Division of Allergy, Immunology, and Rheumatology, Department of Pediatrics, Stanford University School of Medicine, Stanford, Calif.
Quantitative Sciences Unit, Department of Medicine, Stanford University School of Medicine, Stanford, Calif.
J Allergy Clin Immunol Pract. 2023 Apr;11(4):1243-1252.e6. doi: 10.1016/j.jaip.2023.01.026. Epub 2023 Feb 1.
Frontline providers frequently make time-sensitive antibiotic choices, but many feel poorly equipped to handle antibiotic allergies.
We hypothesized that a digital decision support tool could improve antibiotic selection and confidence when managing β-lactam allergies.
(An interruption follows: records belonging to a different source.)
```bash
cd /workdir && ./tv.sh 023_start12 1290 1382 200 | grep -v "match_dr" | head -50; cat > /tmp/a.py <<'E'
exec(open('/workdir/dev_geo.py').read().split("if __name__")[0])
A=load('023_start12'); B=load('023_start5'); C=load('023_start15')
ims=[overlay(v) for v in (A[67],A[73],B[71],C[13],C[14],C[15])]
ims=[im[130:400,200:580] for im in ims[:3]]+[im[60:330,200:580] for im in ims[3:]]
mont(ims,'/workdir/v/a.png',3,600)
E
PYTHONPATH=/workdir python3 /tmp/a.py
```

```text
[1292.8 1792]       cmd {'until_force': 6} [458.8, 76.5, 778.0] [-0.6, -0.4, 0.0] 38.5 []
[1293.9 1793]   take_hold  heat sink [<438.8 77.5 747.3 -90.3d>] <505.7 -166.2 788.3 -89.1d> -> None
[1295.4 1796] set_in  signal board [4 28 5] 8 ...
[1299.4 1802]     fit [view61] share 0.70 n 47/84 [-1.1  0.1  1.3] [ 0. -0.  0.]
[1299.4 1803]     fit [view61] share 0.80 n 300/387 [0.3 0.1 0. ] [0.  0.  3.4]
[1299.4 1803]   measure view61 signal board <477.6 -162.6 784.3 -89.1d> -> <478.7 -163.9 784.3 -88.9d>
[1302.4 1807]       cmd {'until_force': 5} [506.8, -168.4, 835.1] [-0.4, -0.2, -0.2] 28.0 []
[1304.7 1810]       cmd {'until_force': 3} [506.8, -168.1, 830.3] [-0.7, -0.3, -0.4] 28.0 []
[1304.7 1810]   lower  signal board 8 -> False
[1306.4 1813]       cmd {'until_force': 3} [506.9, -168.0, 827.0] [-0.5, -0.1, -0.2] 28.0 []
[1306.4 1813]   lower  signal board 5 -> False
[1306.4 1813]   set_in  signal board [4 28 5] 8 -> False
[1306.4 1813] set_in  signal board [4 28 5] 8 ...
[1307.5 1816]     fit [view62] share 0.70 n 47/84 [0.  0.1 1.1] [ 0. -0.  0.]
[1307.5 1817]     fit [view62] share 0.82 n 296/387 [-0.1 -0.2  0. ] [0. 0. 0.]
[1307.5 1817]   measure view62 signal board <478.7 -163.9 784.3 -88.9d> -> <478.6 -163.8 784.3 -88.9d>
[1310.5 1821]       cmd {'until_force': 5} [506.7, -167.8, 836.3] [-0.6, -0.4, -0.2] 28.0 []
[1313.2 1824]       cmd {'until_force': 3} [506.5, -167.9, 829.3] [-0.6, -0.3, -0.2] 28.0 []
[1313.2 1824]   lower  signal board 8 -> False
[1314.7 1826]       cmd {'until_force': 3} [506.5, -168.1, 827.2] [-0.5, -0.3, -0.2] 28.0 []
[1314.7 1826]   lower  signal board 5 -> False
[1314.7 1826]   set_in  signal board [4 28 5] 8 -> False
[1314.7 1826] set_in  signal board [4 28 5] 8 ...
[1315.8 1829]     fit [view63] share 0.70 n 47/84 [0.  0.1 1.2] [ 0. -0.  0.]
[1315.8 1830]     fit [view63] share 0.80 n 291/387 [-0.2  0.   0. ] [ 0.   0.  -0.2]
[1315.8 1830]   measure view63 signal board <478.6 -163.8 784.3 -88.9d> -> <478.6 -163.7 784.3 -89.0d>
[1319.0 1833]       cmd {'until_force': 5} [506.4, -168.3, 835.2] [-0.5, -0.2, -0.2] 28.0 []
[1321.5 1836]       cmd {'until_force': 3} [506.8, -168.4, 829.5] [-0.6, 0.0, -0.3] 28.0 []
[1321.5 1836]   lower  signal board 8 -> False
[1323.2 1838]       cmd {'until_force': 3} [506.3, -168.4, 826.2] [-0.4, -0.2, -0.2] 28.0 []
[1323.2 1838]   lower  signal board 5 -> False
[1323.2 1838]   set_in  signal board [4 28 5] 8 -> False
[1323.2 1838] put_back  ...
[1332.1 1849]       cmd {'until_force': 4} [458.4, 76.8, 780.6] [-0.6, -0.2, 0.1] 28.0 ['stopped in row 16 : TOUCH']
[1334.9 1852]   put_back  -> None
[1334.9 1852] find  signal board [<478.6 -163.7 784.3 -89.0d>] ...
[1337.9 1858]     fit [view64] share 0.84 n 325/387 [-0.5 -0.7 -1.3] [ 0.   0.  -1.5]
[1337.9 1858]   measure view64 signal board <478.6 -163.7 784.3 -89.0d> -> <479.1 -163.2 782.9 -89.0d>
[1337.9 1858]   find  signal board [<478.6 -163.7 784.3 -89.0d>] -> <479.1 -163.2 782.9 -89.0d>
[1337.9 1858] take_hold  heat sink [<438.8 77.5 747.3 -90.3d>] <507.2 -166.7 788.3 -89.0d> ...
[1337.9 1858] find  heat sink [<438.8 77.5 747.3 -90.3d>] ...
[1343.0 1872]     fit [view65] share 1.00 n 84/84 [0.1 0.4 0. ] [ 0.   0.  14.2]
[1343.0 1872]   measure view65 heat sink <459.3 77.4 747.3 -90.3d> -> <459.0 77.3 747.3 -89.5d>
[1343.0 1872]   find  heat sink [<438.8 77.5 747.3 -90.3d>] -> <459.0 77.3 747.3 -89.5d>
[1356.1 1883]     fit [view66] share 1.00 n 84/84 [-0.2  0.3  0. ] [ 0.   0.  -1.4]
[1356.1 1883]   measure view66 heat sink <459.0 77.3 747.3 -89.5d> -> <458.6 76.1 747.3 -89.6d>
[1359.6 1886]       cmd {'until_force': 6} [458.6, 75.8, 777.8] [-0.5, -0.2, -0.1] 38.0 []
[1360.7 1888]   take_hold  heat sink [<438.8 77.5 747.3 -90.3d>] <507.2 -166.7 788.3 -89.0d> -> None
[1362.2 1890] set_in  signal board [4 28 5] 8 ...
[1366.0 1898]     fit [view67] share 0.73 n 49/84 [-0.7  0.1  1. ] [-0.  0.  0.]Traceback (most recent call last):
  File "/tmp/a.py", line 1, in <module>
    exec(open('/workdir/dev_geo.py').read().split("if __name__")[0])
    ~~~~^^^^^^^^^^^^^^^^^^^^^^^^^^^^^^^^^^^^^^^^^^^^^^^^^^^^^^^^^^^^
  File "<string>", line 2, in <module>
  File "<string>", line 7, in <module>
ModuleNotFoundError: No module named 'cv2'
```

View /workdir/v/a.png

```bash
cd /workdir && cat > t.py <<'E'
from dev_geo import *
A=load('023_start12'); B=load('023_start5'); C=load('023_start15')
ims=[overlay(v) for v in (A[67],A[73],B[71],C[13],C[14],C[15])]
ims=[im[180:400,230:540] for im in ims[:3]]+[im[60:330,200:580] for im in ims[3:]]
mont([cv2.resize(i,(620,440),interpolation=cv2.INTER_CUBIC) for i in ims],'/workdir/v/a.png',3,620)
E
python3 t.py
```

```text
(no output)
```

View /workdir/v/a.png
A digital decision support tool was designed to guide non-allergist providers in managing patients with β-lactam allergy labels. Non-allergists were asked to make decisions in clinical test cases without the tool, and then with it. These decisions were compared using paired t tests. Users also completed surveys assessing their confidence in managing antibiotic allergies.
The tool's algorithm was validated by confirming its recommendations aligned with that of five allergists. Non-allergist providers (n = 102) made antibiotic management decisions in test cases, both with and without the tool. Use of the tool increased the proportion of correct decisions from 0.41 to 0.67, a difference of 0.26 (95% CI, 0.22-0.30; P < .001). Users were more likely to give full-dose antibiotics in low-risk situations, give challenge doses in medium-risk situations, and avoid the antibiotic and/or consult allergy departments in high-risk situations. A total of 98 users (96%) said the tool would increase their confidence when choosing antibiotics for patients with allergies.
A point-of-care clinical decision tool provides allergist-designed guidance for non-allergists and is a scalable system for addressing antibiotic allergies, irrespective of allergist availability. This tool encouraged appropriate antibiotic use in low- and medium-risk situations and increased caution in high-risk situations. A digital support tool should be considered in quality improvement and antibiotic stewardship efforts.
一线医务人员经常需要做出具有时间紧迫性的抗生素选择,但许多人感到自己在处理抗生素过敏方面的能力不足。
我们假设一个数字化决策支持工具可以改善处理β-内酰胺类抗生素过敏时的抗生素选择和信心。
设计了一个数字化决策支持工具来指导非过敏专家在管理具有β-内酰胺类抗生素过敏标签的患者时做出决策。非过敏专家在没有工具和使用工具的情况下分别对临床案例做出决策,然后对这些决策进行配对 t 检验比较。用户还完成了评估他们管理抗生素过敏信心的调查。
通过确认其推荐与五名过敏专家的建议一致,验证了该工具的算法。非过敏专家(n=102)在测试案例中使用和不使用工具做出了抗生素管理决策。使用该工具将正确决策的比例从 0.41 提高到 0.67,差异为 0.26(95%CI,0.22-0.30;P<0.001)。在低风险情况下,用户更有可能给予全剂量抗生素;在中风险情况下,更有可能给予挑战剂量;在高风险情况下,更有可能避免使用抗生素和/或咨询过敏科。共有 98 名用户(96%)表示该工具将增加他们在为过敏患者选择抗生素时的信心。
一种即时护理临床决策工具为非过敏专家提供了过敏专家设计的指导,是解决抗生素过敏问题的可扩展系统,无论过敏专家是否可用。该工具鼓励在低风险和中风险情况下合理使用抗生素,并在高风险情况下提高警惕。数字化支持工具应在质量改进和抗生素管理努力中得到考虑。